Truck spills four tons of scalloped spuds on Interstate 90

the wrecked "Hot Potato" truck on I-90 in Post Falls

POST FALLS, Idaho, April 1, 2019 – The “Hot Potato” truck belonging to the Idaho Processed Potato Association dumped approximately four tons of hot scalloped potatoes onto I-90 Saturday morning. The specially-modified tractor-trailer rig is one of Idaho’s colorful trucks which travel the country promoting Idaho’s famous potatoes.

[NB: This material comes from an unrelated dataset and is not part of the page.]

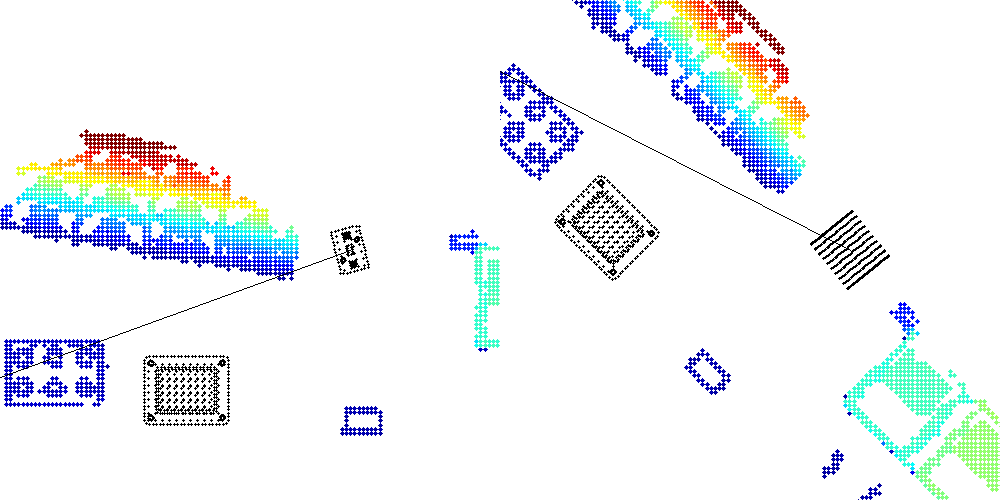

The adapted food-delivery vehicle flipped onto its side just after 9 a.m. and slid several hundred feet after braking to avoid a Kia SUV which swerved into the truck’s lane of travel on Interstate 90 between Coeur d’Alene and Post Falls. The truck was on its way to a spring-break event at the College of North Idaho with a load of Nonpareil-brand hot scalloped potatoes to serve to the student festival attendees.

The Hot Potato truck driver Sean Clark and passenger Mildred Parris, both of Blackfoot, were uninjured from the crash. The minor driver of the SUV fled the scene of the accident and was stopped in State Line, Wash., and detained by the Washington Highway Patrol, awaiting extradition to Idaho.

“All eastbound lanes of travel were closed for approximately an hour and a half,” said Idaho State Police Sgt. Akira Wada. “This was so a crew from the Idaho Transportation Department could remove the spilled potatoes from the roadway.”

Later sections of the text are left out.